While a computer was used, it was a Donner “analog computer” (i.e. patch cords to configure execution). For conveying instructions, for centuries there has been flags, horns, signals fires and other such means. But these instructions can only be interpreted after agreed upon meaning. Therefore, is there a distinction between PROGRAMMING and SOFTWARE ? One “programs” a processor by specifying the precise set of instructions understood by that processor – whether it be by holes in paper, patch cables, or sequences electrically read from a RAM module. Original “assembly language” is just a short-hand notation to those sequences (“MOV” instead of “0100 1100”). SOFTWARE is then some hybrid between “natural language” and “machine language”, to try to express logic sequences in a more portable fashion. As such, it is the “compiler” that is doing the programming (translating the intent-expressed-in-software into instructions understood by the target system).

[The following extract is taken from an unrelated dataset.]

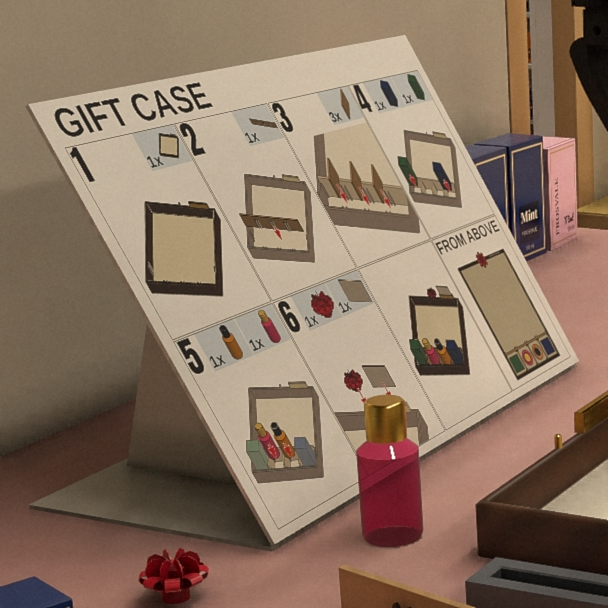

An “XYZ.ASM” files, which might be hardware drivers but can also be very delicately crafted games, are certainly still categorized as SOFTWARE. In any case, all this does suggest there is some distinction between “system-specific programming” (of a machine, which could be conducted as slow as blowing bubbles or as fast micro-switches) and SOFTWARE (an evolution of mathematics-like symbols to express logic, coordinated to achieve some intent). Which then suggest SOFTWARE is an entirely new medium, akin to the development of writing itself – a very momentus occasion for humankind.

On display was an excellent discussion on reproducing Tennis for Two.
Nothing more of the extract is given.